By Bassam Almohor – 7.7.2014
We enter Burqa from the south, walking from the ancient town, Sebastia, the 10,000 years old town, home of many successive cultures. We leave the ruins, and the modern day town with its past and present, and enter Burqa, a village so close together. The walk uphill speeded our breath, left us speechless, a few young kids welcome us with their curious looks, we head to the center of the village where Saif was waiting to welcome us.
Modern houses, built with white stones and aluminum framed glass windows, side by side with old brick houses alongside old stone houses with capers grown on their walls. Burqa takes you in, the sun is about to set, the smell of spring filling the air, it was early March, green is everywhere, the village is totally living among olive groves, like a stone oasis.
We reach our host whom we never met before, our day ended there and we coordinated a stay in that village. The welcome was warm, it was as if we were family returning from exile. I only experienced that warm embrace by my family after six years living abroad. I felt at home.
Abu Saif, a compact mustached man with dark hair and skin, with an always-lit cigarette in hand, calmly lead the way to his spacious sitting room with simple furniture, we talk about many things, life in the village, their painting jobs in Ramallah and elsewhere, the journey we are taking through Palestine on foot.
My companion and I arrived to Burqa in our 12th day on foot across Palestine. I walk along with Paul Salopek, an American journalist, slightly crazy, who is retracing human migration of our forefathers, in an epic journey of some 33,000km on foot that will last for seven years. His journey started 18 months ago in Ethiopia and will end in Tierra del Fuego in Chile by 2020.
I do the talk, Paul on deadline, he had to finish a dispatch for his National Geographic editors, and he needs time for himself. He doesn’t speak Arabic, so he is excused, I tell the story of Out of Eden Walk, I answer all the questions, I feel tired. But the warmth our hosts give us let us forget our day’s 25km walk.
Burqa is like all Palestinian villages, with scattered houses all over the town, old and new, natural growth of a village, simple yet beautiful, with no today’s complications of systems. Why do we need strict planning? The natural growth is chaotic, that is why it’s called natural, like wild grass growing everywhere. Abu Saif lives in the center of the village, just in the village square. His two-story house is funny, with it natural additions, it started with an old stone two-rooms house and later expanded with bricks and more construction was done on the upper floor. His house is like an archeological site; every age adds a room or two.

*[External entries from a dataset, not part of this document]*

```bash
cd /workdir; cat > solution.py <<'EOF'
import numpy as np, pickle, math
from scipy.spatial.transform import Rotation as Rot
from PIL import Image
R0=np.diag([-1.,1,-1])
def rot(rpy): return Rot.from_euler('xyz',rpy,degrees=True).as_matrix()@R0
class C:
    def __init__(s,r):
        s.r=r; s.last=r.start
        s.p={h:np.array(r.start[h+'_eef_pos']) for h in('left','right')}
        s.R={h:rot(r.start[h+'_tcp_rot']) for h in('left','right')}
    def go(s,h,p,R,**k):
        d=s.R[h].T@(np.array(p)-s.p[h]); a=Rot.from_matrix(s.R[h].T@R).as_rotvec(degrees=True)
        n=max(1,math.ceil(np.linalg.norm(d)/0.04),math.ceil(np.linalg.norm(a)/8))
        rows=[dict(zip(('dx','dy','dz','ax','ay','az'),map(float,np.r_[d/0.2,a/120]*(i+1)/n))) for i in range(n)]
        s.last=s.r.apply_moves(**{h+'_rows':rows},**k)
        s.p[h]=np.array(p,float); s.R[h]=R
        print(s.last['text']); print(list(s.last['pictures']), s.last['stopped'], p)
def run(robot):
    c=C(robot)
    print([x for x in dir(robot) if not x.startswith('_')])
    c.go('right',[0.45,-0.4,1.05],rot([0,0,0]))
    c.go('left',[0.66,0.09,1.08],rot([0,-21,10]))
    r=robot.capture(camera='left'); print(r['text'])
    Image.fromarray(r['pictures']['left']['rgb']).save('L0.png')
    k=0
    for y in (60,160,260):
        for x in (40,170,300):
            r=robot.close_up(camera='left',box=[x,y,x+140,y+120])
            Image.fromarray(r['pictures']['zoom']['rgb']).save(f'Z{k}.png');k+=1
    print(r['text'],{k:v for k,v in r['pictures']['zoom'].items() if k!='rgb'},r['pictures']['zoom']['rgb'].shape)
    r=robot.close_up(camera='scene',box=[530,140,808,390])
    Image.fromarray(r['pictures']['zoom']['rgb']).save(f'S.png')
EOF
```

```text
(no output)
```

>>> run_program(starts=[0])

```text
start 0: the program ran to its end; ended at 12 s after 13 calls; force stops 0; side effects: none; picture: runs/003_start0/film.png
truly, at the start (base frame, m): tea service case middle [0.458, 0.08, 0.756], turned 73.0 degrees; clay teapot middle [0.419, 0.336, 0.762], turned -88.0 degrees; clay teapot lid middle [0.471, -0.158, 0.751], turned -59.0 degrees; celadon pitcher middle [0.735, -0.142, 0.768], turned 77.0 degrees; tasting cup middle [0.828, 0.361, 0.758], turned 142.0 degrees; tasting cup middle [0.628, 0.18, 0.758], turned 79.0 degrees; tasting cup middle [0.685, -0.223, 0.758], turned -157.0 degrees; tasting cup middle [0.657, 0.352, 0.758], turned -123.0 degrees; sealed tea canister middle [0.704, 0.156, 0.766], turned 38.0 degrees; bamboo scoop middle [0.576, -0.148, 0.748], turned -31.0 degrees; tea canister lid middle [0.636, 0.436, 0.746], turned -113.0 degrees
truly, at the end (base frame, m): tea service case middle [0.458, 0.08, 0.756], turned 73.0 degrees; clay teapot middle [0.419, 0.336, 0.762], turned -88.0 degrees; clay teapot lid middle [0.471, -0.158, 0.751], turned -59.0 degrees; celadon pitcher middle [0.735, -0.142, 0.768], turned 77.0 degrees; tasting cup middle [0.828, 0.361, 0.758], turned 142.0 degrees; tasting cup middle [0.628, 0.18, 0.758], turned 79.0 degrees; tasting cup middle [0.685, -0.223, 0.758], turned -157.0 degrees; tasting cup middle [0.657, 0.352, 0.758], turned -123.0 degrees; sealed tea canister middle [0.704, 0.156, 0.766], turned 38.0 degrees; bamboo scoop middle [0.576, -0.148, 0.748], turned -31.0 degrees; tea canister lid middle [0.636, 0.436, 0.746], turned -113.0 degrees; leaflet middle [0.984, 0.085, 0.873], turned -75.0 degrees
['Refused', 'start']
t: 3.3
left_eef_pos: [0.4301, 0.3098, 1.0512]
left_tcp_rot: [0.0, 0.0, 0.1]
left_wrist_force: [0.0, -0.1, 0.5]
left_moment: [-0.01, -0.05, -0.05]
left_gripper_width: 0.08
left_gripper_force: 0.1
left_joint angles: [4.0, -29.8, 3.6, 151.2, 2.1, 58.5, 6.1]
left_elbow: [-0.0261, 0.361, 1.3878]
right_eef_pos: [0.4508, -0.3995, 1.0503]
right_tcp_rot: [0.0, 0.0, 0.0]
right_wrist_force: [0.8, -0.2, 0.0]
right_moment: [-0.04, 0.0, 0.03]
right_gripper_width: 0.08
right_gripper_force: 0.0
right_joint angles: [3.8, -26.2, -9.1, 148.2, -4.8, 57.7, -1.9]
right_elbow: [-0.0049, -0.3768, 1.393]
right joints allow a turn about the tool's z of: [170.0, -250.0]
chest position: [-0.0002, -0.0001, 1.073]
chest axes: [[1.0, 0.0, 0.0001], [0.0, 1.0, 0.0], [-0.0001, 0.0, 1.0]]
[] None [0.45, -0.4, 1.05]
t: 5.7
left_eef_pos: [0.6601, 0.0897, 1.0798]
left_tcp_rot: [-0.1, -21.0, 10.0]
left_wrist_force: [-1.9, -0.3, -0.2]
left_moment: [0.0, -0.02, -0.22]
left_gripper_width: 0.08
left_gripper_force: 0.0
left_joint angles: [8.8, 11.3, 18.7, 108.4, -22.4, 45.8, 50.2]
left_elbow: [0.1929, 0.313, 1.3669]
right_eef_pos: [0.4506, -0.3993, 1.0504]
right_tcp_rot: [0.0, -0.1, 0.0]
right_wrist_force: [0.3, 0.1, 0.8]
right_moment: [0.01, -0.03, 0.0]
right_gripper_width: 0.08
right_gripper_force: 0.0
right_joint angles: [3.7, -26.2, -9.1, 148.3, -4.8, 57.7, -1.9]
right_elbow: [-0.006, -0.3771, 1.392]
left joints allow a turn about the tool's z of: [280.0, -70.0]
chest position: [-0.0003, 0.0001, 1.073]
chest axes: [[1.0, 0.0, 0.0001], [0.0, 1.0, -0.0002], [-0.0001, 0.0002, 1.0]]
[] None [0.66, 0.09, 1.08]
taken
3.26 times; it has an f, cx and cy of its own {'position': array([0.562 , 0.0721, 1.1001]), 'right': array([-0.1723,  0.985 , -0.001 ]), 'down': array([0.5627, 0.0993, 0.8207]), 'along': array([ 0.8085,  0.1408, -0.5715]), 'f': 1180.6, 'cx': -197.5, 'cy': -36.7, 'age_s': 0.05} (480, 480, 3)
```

“Everybody is welcome in our house, we live in the center of the village, some nights we have 50-60 women lining up on our roof, watching the only-men wedding party in the main square down,” Abu Saif proudly tells us, “women from the village and outside it, Bizzaria, Bet Emrin, Ejnisinia, Asira, Sebastia, Naqura, Ramin.” The town, recalls Abu Saif, was a market center for all the surrounding villages, especially during the olive harvest. The village had 5 stone olive presses up until the eighties, when modern presses replaced old ones.
But Abu Saif does not have land in the village. His 15 dunums of land lie inside the long evacuated Homesh settlement above the village. Ironically, the settlement was evacuated in 2005 but the land was never returned to its owners. An individual settler or settlers guard the hill threatening anyone from trespassing.
We wake up early on the smell of tea with meramiya, Abu Saif prepared the breakfast: marmalade, labaneh, eggs, pickled olives, olive oil, zaatar with sesame, tea, bread. We walk uphill between Abu Yazid mountain and the not-so-much-evacuated Homesh. On top of the hill, a dark being on two walks in parallel. We depart Homesh “border” and descend to Fandaqomieh.